Tomamos asiento en el banco de popa, y los dos piratas se sentaron junto a los remos. 

         -El tuerto, empujó la barca lejos de las rocas con un remo, y enseguida dejamos la costa a nuestra espalda. Con la oscuridad que había quedado tras los fuegos artificiales, no habíamos reparado, que a una milla de la Cueva de los Contrabandistas, estaba fondeado el Barlovento.

         Me froté los ojos muy fuerte, no era un sueño, y al mirar a María, me di cuenta que ella también miraba el galeón hipnotizada.

         Cuando estábamos más cerca, pude ver el mascarón de proa. Era una sirena con los cabellos al aire de color dorado, y bajo su cola, estaba escrito el nombre del barco en relieve Barlovento II.

         Mire a Malavida con intención de preguntarle donde estaba el Barlovento, pero me dejó mudo con su mirada. No había luz a bordo, y un tenso silencio lo envolvía todo, solo roto por el romper de las olas contra la borda del barco. Una espesa niebla avanzaba junto a nosotros. Setí un escalofrío.

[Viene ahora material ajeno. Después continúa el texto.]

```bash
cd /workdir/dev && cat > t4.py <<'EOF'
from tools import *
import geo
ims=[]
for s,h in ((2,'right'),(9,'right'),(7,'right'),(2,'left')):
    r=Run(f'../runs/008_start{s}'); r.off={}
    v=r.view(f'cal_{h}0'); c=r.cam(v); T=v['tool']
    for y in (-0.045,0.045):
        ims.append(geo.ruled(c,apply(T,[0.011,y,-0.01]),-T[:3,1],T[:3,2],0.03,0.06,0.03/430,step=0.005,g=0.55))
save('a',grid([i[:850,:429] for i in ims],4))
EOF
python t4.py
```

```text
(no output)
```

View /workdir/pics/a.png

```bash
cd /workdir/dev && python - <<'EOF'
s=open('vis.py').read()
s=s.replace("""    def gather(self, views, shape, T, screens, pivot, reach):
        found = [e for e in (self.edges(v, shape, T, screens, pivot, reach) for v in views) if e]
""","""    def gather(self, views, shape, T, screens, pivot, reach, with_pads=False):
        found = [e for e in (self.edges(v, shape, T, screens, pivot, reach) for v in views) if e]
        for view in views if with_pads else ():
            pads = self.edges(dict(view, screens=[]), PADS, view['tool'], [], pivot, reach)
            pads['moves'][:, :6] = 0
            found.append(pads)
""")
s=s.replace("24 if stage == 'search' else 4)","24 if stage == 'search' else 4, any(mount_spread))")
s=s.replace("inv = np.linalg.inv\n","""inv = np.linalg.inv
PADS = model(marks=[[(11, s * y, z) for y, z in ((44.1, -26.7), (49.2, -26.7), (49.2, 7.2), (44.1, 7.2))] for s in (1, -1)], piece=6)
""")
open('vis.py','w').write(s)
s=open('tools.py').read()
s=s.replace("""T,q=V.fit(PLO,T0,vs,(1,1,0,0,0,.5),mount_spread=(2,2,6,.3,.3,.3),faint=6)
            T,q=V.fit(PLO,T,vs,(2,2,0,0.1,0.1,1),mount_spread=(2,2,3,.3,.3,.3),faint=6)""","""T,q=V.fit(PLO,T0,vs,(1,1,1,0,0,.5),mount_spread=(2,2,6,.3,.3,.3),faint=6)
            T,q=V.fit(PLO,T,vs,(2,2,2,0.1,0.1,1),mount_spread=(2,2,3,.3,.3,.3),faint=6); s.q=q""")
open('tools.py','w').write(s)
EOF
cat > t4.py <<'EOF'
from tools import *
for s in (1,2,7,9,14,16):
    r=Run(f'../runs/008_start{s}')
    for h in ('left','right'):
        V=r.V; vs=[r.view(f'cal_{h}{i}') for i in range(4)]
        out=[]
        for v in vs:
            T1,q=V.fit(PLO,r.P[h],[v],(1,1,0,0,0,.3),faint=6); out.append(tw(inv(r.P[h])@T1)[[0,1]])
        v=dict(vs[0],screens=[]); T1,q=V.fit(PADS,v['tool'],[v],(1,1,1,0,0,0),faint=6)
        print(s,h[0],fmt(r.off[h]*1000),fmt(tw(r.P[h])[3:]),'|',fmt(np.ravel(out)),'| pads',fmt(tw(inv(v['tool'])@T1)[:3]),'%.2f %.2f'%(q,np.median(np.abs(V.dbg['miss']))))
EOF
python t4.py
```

         Por fin noté movimiento en el barco, el vigia nos había visto, y alguien lanzó una escala hasta nosotros.

         Uno tras otro fuimos subiendo al galeón, muy callados.

         Malavida parecía estar al mando, -¡levad anclas marineros!, ordenó a los hombres que había en cubierta, y con una seña, nos ordenó que le siguiésemos.

         Llegamos hasta la escotilla que conducía al camarote del capitán. La puerta estaba tallada en madera, y en el centro,  había una placa de latón.

         El pirata, se giró hacía nosotros y nos dijo:-Espero que seáis tan buenos aprendices como dice vuestro abuelo, porque las heridas que le hizo el malnacido del tiburón que le atacó, no creo que se puedan curar por dos mocosos como vosotros, si le pasa algo al capitán, os pasaré por la quilla.

         Sentí que la boca se me secaba. -¿heridas de tiburón?- me dije. Había visto muchas veces a mi padre coser heridas, pero yo jamás los había hecho, y no estaba seguro de que fuera capaz de hacerlo, pero apreté fuerte mi petate, y viendo la decisión con la que mi prima atravesaba la puerta de camarote, decidí seguirla con la cabeza bien alta.

         -Apártate pasmarote- le dijo mi prima al  marinero que custodiaba la puerta.

         Entonces le vimos, recostado en una enorme cama con dosel rojo. A un lado, tenía una carta de navegación que miraba con atención. Tenía un brazo en cabestrillo, y en la mano libre sujetaba un compás.